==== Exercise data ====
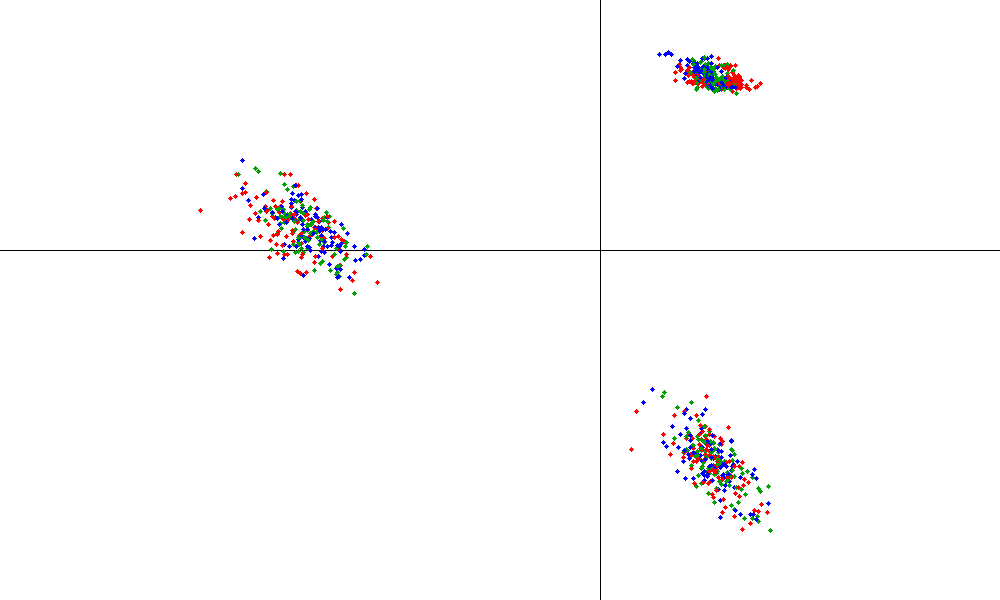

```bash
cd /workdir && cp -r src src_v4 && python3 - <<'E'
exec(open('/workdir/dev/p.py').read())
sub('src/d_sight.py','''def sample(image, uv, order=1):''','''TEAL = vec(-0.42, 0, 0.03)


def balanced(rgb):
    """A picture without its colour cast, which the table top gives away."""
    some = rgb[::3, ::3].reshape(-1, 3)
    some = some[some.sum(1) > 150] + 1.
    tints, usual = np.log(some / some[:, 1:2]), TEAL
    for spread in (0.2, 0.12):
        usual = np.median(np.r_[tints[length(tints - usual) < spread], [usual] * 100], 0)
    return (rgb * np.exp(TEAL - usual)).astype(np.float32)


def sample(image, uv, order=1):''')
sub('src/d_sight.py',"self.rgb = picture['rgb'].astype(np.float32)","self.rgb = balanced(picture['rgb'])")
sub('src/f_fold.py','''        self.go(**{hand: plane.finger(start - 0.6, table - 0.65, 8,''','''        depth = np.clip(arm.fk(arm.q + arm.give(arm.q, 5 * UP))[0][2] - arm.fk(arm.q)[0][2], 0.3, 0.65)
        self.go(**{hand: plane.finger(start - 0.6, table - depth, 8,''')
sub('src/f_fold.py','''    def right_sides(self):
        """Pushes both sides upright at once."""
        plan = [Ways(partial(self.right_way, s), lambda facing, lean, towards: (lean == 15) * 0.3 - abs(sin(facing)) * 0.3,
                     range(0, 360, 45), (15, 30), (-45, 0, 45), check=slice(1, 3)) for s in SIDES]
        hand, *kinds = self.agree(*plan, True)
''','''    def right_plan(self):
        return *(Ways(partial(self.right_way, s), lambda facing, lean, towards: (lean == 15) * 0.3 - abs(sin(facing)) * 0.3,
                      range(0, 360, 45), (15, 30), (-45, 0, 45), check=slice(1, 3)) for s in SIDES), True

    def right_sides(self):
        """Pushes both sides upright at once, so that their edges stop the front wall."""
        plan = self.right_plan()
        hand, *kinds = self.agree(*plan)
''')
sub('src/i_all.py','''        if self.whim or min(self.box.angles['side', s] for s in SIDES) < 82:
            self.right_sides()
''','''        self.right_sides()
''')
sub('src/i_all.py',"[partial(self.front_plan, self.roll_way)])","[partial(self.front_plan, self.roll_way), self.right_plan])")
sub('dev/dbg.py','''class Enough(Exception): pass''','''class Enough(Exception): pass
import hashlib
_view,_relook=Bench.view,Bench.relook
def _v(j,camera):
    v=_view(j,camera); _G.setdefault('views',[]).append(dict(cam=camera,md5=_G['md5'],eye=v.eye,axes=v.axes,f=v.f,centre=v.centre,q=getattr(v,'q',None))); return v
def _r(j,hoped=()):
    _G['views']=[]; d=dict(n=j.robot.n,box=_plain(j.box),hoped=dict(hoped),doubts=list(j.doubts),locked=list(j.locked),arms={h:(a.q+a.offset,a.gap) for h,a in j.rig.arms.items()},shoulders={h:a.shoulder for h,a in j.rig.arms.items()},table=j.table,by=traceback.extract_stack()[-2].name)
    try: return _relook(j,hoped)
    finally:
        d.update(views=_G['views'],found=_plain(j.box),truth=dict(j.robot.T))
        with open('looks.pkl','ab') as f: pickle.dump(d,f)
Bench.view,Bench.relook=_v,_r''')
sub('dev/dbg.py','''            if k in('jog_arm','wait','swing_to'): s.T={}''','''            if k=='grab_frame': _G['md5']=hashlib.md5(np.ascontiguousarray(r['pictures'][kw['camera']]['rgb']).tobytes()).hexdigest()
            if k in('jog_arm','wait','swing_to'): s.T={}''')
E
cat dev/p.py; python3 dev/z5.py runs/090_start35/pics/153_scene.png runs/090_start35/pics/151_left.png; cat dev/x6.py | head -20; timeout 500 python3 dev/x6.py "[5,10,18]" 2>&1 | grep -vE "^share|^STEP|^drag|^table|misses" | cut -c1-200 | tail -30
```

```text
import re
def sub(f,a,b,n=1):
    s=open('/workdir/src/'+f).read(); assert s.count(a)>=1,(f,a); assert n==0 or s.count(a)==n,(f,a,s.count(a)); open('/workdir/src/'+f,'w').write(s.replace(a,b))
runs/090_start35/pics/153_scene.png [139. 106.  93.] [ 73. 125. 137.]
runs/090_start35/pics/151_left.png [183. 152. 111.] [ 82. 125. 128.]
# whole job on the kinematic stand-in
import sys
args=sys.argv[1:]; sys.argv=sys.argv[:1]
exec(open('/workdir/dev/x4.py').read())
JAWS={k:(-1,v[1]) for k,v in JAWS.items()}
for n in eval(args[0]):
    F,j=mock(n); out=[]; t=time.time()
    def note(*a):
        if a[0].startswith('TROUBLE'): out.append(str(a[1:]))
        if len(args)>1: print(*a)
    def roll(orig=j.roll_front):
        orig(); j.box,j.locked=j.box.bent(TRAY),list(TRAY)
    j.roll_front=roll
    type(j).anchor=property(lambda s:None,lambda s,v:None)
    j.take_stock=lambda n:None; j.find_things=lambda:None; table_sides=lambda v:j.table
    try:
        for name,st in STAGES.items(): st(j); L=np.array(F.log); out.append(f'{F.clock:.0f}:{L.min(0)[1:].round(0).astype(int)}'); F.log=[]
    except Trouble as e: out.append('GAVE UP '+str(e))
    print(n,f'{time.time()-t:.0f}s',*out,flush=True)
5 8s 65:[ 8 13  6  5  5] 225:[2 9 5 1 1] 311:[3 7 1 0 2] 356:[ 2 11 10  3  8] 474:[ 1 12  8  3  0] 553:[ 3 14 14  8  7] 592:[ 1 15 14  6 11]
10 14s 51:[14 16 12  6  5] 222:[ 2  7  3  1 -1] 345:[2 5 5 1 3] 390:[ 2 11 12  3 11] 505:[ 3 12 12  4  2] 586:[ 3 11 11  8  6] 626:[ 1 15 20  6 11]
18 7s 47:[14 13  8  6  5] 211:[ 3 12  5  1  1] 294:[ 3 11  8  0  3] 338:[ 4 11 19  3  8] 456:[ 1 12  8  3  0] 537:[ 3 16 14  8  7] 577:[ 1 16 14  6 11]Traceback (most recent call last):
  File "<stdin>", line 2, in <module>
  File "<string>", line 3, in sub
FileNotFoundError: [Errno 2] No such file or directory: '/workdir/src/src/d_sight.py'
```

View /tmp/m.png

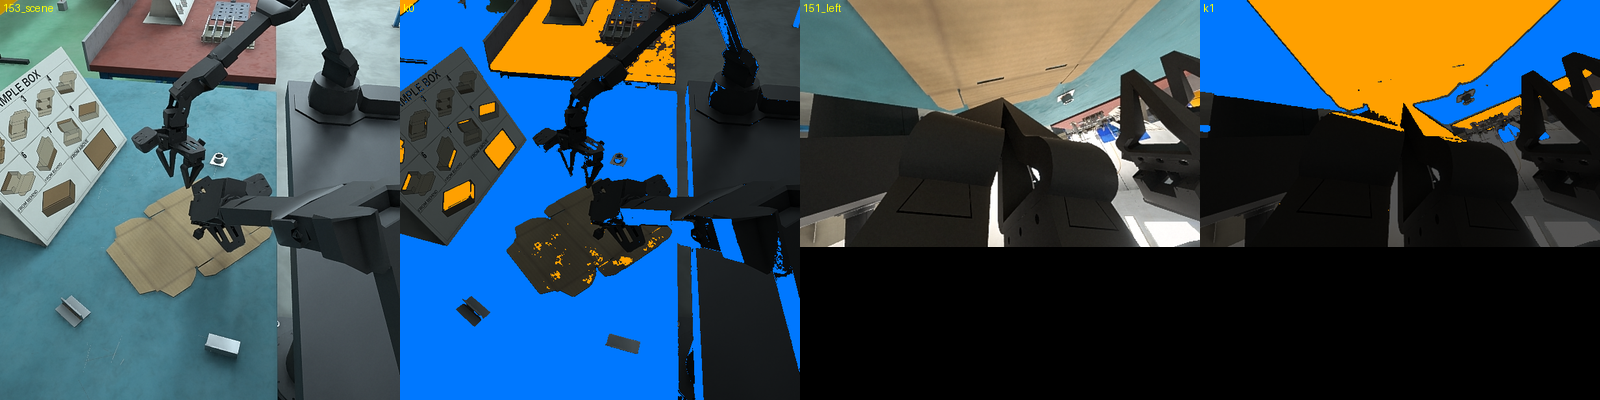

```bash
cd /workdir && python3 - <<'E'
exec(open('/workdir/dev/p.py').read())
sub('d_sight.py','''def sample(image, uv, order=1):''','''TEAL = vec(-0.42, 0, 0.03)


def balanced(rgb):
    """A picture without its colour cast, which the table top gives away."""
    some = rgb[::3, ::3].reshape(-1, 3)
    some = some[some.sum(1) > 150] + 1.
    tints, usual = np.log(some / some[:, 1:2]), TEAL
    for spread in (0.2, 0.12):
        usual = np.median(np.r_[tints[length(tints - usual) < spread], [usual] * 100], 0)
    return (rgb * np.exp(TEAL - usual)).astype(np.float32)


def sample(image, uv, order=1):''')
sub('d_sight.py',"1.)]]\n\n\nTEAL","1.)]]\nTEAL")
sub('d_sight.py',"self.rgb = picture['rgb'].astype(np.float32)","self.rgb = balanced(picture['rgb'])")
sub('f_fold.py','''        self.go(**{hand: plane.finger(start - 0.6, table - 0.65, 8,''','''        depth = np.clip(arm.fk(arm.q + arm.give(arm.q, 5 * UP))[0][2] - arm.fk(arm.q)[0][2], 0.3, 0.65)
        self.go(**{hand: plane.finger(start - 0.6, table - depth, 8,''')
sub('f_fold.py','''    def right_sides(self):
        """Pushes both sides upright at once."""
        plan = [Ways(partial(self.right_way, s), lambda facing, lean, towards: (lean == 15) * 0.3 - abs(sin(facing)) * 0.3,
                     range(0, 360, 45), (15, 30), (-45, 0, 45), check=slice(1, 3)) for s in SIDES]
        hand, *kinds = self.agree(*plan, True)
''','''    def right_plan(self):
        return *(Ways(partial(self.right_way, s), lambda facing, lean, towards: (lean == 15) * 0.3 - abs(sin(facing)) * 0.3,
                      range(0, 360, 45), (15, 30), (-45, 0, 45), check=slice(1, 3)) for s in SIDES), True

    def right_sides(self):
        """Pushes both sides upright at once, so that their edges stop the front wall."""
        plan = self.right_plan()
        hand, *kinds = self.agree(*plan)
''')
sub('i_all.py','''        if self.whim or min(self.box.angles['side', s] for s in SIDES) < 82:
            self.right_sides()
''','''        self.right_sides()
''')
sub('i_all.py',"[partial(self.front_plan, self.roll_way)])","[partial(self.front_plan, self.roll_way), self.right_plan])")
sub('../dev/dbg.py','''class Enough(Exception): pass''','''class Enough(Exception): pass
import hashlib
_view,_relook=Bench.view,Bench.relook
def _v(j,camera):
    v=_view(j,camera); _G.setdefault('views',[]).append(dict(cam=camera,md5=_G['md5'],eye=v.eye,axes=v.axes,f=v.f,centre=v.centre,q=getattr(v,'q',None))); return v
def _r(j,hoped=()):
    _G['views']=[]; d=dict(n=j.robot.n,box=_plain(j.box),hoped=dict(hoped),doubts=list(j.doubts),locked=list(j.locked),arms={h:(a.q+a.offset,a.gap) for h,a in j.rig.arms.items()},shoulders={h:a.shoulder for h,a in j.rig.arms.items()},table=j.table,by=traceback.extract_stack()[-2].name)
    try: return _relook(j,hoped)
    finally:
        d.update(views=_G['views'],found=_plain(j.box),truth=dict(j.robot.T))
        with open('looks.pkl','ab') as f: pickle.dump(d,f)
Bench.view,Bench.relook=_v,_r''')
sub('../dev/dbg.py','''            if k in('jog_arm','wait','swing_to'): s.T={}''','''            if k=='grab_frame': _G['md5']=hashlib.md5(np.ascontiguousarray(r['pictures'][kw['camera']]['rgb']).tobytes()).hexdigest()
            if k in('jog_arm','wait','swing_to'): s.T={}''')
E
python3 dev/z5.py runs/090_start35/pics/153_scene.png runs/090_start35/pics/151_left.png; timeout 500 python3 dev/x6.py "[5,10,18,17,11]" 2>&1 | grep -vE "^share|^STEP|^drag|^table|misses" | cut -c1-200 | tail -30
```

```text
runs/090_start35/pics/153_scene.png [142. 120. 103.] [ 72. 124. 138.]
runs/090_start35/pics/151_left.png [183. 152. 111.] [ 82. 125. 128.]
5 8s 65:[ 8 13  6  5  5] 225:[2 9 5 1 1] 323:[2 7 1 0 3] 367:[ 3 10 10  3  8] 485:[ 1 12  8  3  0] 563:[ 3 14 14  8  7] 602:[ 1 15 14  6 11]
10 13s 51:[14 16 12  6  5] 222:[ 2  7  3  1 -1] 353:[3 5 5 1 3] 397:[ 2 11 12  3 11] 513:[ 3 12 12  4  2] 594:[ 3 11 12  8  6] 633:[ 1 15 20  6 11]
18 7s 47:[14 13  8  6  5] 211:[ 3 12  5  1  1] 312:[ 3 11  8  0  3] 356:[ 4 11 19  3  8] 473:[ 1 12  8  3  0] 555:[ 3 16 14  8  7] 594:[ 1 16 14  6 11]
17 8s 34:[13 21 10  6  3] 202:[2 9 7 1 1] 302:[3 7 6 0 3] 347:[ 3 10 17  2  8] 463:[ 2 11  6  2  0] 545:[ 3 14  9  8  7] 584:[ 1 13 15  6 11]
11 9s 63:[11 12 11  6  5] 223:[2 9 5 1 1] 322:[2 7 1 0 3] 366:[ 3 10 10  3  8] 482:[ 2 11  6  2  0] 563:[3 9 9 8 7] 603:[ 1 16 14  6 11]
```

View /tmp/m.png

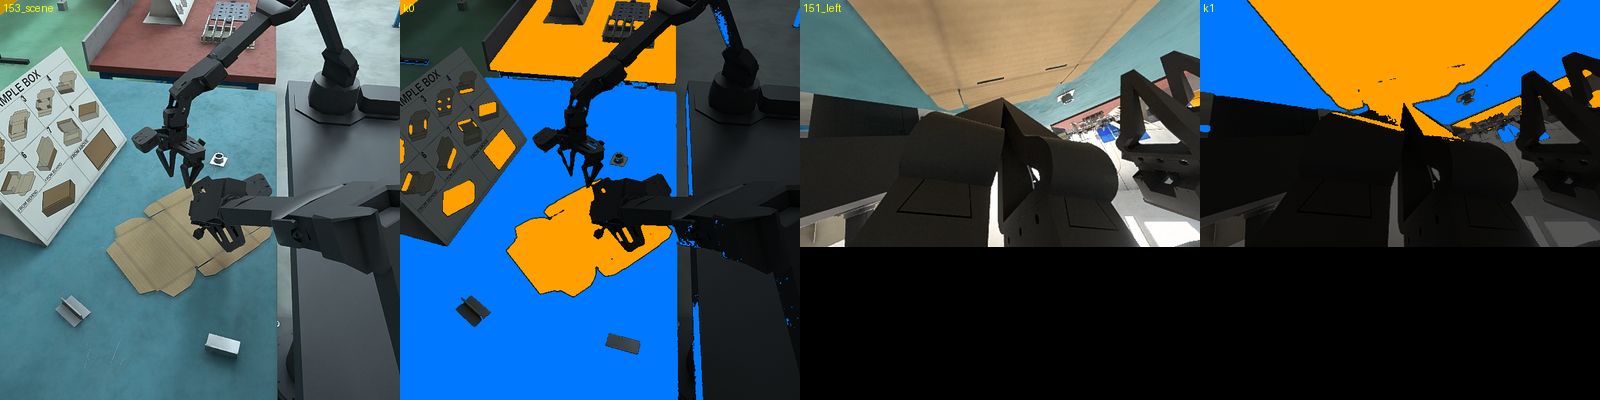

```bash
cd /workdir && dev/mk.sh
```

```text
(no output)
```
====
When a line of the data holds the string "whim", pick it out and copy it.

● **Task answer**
sub('src/i_all.py','''        if self.whim or min(self.box.angles['side', s] for s in SIDES) < 82:
sub('i_all.py','''        if self.whim or min(self.box.angles['side', s] for s in SIDES) < 82:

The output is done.